Zimbabwe President Robert Mugabe’s Zanu-PF party opens its annual conference on Wednesday in Bulawayo with the contentious succession issue absent from the agenda.
Mugabe (87), who has been at the helm of Zanu PF since its formation in 1963 is expected to be endorsed as the first secretary and presidential candidate for future elections.
However, though not on the official agenda – the succession debate is set to dominate discussions on the sidelines.
Despite widespread consensus among senior party officials that Mugabe must retire before the next elections, fear of the unknown has prevented them from tackling the issue head-on.
“The reality is most people want the president to retire but no one has the courage to break the ice on that issue,” a senior politburo member said.
It is reported that Mugabe suffers from prostate cancer and many expected him to use this meeting to anoint a successor.
The Zanu PF constitution says one of the powers and functions of the conference is to declare the president of the party elected at congress as the party’s candidate. Congresses are held every five years, with the last one having being held in 2009.
no one has the courage to break the ice
Since Mugabe was elected at the party’s last congress, he remains its presidential candidate until the next scheduled congress in 2014, unless an extraordinary congress is convened to remove him.
But for now senior party officials say they are stuck with Mugabe, whom they fear will be a liability at the next elections.
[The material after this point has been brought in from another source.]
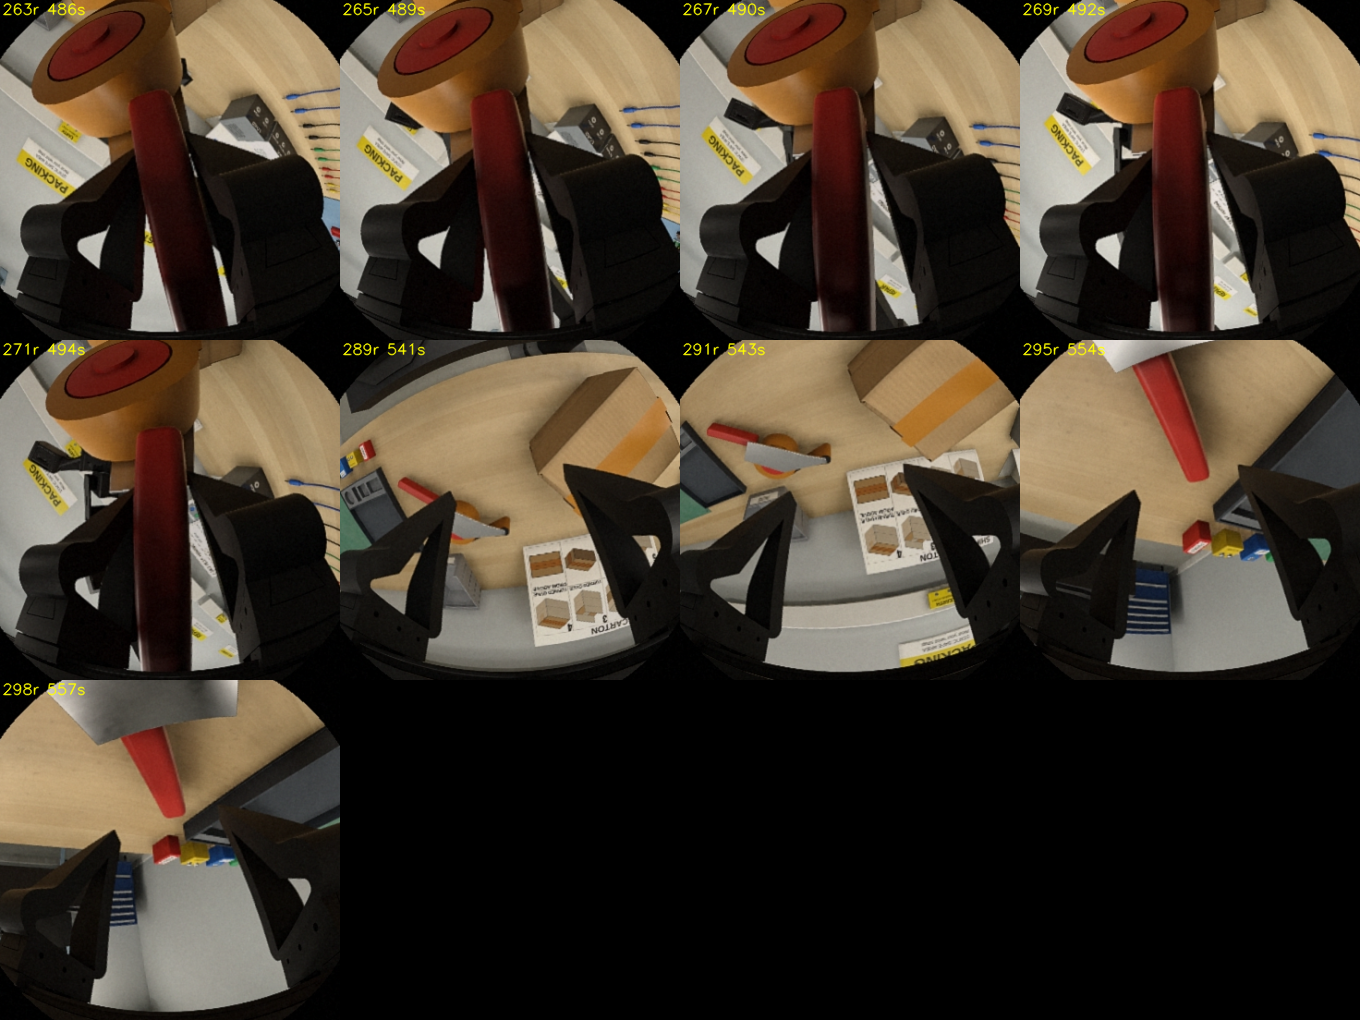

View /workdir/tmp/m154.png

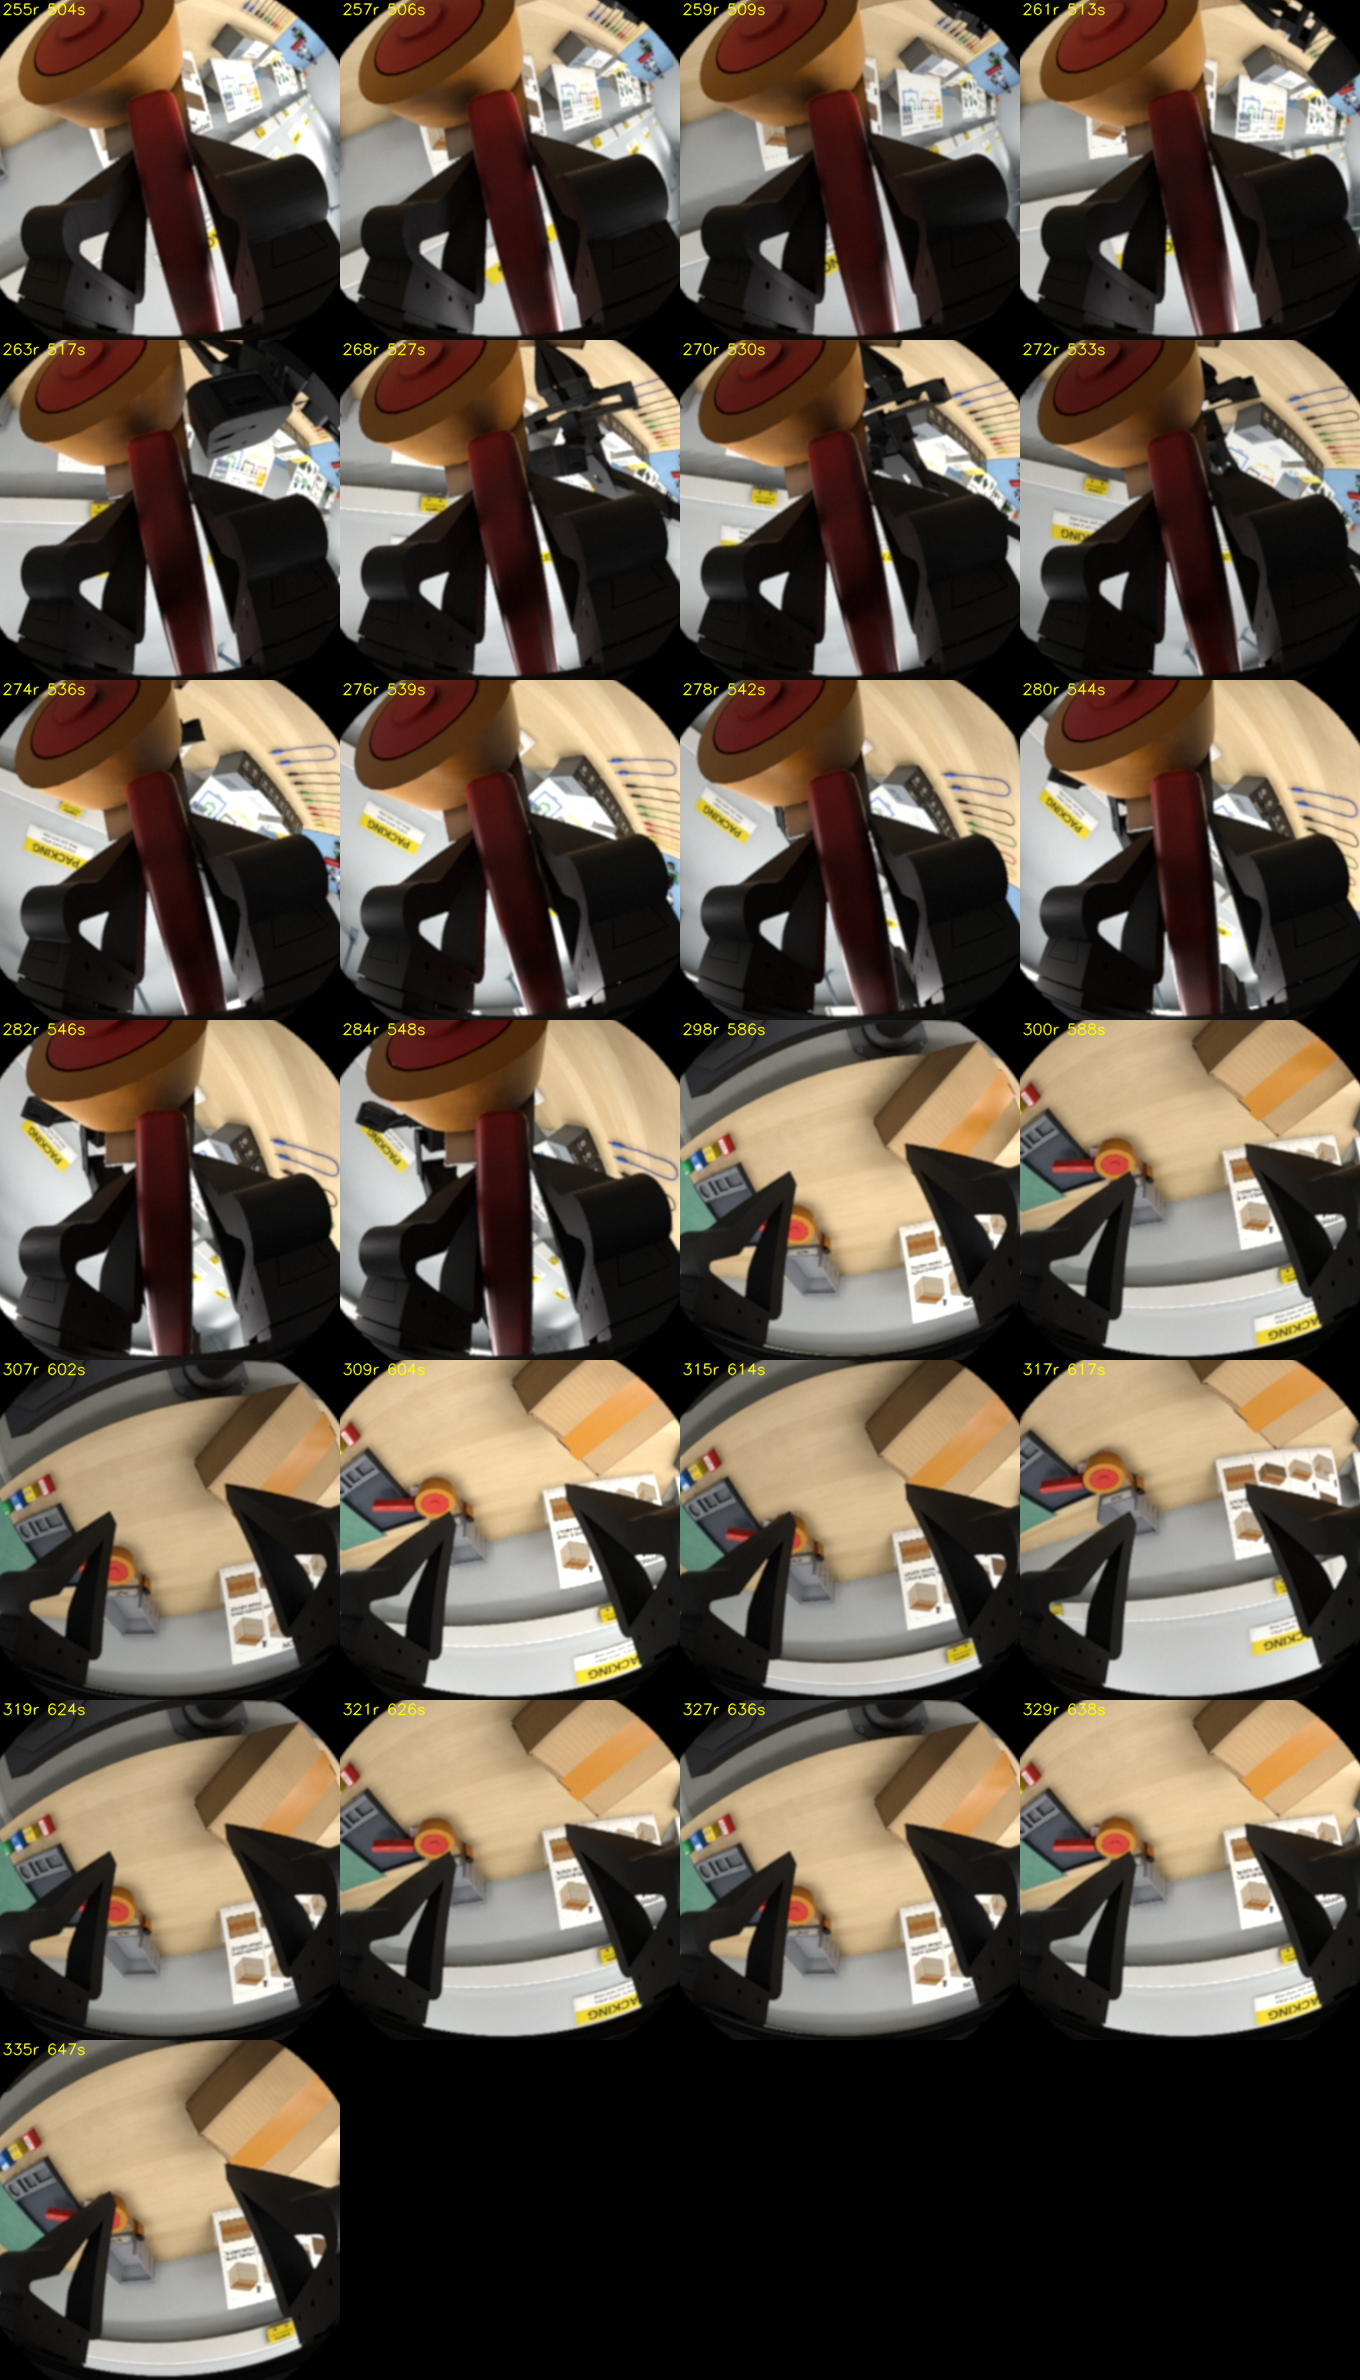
Leaked WikiLeaks cables, which dominated political discourse earlier this year, are also not on the agenda. It was expected that Mugabe would use the occasion to crack the whip on party members that confided in American envoys that they wanted him out.
The WikiLeaks cables reveal that Mugabe’s possible successors, including deputy president Joyce Mujuru, had clandestine meetings with US diplomats where Mugabe’s weaknesses were discussed.
Party chairman, Simon Khaya Moyo said the conference was non-elective and was aimed at gearing up for the forthcoming elections, adding that they expected 6 000 people to attend.
“It’s a defining conference bearing in mind the fact that this is the last major meeting before the holding of elections,” he said.
Moyo says the gathering would be “introspection in terms of how the party has performed since last year as we prepare for polling next year”.
If Zimbabwe holds presidential elections next year and if Mugabe is re-elected, he could go on to become the oldest ever serving African president. He would be 93 in 2017 at the end of his next 5-year term in office.
He could beat Senegalese president Abdoulaye Wade, who would turn 91 at the end of his next presidential term should he remain at the helm of his party and get re-elected in presidential elections scheduled for 26 March.